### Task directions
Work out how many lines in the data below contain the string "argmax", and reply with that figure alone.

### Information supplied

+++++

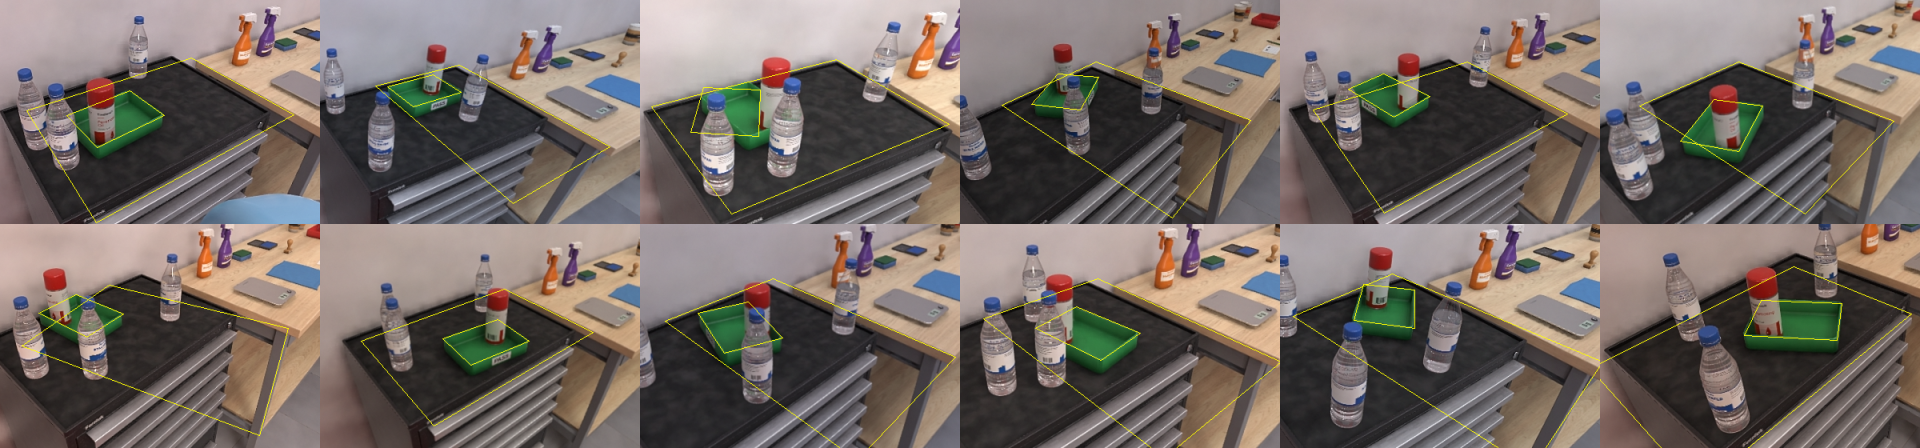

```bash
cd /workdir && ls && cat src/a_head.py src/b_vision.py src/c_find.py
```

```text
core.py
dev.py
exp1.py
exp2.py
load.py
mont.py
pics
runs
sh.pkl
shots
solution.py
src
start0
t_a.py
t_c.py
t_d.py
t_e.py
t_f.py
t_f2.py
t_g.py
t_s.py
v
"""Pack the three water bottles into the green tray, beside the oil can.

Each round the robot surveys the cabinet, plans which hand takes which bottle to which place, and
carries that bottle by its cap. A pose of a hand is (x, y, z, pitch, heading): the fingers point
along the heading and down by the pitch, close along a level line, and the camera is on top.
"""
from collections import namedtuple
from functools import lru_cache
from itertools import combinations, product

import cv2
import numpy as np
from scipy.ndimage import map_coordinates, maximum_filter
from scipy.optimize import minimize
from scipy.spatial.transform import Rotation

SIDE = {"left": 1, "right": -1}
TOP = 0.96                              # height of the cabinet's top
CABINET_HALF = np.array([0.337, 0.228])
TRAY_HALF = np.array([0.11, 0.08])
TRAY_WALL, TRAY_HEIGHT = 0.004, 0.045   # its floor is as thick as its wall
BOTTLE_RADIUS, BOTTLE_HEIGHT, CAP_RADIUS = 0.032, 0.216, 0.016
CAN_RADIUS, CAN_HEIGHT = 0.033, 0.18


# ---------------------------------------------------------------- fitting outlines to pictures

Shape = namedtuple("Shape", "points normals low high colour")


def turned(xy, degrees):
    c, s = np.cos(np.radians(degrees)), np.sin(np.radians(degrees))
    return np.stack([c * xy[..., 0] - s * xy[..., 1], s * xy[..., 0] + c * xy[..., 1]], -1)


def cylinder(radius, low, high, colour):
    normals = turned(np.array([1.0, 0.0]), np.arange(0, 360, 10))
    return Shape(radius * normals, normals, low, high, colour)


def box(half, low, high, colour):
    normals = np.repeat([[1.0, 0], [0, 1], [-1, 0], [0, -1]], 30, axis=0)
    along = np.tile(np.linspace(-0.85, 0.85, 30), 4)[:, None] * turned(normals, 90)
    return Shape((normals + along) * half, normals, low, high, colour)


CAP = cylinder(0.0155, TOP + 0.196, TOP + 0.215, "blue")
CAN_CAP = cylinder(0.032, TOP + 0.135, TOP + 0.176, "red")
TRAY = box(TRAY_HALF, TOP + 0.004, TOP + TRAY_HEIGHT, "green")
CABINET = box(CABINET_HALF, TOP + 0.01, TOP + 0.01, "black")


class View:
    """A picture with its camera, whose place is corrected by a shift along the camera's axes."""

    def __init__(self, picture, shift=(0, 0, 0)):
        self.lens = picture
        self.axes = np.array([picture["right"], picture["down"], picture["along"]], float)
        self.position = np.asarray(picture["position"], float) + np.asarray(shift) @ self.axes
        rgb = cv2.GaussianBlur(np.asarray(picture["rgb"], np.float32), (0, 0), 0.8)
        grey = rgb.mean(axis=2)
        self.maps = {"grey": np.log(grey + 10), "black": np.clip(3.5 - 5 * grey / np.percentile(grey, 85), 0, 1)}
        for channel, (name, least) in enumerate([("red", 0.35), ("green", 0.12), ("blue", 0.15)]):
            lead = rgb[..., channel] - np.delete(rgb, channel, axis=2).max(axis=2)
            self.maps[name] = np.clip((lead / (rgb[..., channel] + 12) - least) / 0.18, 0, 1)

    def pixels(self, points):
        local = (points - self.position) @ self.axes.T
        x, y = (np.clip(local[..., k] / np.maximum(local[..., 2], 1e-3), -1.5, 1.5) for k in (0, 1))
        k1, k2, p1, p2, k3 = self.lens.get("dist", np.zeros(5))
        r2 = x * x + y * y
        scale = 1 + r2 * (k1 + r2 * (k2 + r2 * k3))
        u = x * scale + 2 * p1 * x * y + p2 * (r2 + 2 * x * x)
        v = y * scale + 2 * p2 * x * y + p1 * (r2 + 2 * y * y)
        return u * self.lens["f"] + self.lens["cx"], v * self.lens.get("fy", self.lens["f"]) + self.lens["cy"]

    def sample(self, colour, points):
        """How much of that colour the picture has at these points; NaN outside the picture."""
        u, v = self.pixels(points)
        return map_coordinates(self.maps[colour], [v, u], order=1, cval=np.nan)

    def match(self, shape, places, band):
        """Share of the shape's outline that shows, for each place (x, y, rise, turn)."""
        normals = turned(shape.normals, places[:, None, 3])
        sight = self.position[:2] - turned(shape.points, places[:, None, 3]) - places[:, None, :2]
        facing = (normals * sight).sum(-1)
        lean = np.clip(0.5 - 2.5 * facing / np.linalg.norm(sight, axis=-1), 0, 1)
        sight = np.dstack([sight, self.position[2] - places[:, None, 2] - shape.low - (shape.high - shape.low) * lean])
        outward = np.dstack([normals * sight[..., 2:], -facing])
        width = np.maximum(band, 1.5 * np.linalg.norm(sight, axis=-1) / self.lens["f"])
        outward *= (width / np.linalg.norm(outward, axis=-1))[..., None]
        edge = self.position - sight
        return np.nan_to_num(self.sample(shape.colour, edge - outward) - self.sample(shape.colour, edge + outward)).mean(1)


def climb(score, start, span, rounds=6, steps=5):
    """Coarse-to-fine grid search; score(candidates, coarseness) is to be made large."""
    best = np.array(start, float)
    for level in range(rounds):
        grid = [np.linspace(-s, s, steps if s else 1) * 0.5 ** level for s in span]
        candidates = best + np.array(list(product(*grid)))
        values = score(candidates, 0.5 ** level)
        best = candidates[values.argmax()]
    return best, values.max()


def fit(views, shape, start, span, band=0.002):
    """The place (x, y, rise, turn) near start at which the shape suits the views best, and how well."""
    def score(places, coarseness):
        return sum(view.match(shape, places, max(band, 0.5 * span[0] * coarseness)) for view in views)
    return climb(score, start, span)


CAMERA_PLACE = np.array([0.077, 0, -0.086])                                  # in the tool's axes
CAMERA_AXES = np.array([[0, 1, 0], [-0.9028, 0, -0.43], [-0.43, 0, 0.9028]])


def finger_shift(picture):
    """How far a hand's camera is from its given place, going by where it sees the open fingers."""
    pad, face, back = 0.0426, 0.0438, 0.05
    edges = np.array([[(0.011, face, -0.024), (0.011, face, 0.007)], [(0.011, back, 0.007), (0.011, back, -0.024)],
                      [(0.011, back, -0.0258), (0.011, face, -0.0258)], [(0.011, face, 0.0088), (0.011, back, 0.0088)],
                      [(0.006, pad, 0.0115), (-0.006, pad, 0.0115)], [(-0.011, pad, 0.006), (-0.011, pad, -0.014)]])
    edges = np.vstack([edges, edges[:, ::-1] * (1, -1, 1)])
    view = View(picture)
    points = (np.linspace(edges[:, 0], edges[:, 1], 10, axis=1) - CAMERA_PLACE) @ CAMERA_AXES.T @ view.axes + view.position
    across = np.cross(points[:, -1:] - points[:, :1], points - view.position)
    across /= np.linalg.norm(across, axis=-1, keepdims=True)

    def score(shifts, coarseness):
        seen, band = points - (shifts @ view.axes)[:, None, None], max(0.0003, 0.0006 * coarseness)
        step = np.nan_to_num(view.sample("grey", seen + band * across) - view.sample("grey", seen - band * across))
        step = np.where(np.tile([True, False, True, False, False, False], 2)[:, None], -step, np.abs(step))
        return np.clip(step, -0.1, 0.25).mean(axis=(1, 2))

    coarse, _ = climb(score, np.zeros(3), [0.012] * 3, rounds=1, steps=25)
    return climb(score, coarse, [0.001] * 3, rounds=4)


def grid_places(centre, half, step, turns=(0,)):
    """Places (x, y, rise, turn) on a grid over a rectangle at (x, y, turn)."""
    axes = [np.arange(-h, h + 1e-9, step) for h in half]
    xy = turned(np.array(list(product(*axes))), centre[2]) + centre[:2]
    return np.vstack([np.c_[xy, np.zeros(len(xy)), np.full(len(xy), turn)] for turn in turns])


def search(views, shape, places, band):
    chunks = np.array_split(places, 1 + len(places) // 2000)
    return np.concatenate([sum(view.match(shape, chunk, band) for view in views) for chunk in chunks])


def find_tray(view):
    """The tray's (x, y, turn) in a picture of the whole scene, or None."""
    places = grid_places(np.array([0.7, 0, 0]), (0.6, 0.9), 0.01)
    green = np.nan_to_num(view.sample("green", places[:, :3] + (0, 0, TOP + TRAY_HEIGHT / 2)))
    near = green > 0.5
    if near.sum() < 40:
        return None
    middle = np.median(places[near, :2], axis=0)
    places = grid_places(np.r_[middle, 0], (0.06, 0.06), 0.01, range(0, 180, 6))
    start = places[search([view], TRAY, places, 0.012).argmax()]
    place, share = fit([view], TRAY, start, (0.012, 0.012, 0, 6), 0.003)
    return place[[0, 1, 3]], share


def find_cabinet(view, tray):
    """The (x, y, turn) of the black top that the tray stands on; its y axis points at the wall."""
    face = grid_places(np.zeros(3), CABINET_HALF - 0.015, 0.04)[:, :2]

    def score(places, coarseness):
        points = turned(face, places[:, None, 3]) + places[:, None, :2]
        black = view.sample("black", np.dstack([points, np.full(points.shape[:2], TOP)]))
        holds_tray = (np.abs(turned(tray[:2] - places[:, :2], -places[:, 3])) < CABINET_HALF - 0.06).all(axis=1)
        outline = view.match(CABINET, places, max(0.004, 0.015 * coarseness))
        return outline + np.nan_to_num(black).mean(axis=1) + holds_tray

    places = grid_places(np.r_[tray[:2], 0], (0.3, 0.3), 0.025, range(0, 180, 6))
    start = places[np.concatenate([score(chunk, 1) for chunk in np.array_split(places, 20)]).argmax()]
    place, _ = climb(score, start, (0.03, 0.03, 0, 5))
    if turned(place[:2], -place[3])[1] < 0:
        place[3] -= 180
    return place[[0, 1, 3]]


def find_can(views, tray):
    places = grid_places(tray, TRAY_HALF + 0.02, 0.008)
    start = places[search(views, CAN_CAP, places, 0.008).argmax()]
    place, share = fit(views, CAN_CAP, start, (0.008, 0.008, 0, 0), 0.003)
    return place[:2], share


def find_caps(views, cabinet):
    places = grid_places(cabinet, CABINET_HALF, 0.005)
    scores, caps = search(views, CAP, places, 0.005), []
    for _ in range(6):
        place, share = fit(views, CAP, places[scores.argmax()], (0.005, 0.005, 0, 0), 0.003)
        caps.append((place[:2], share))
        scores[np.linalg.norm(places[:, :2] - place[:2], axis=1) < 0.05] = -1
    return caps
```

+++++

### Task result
5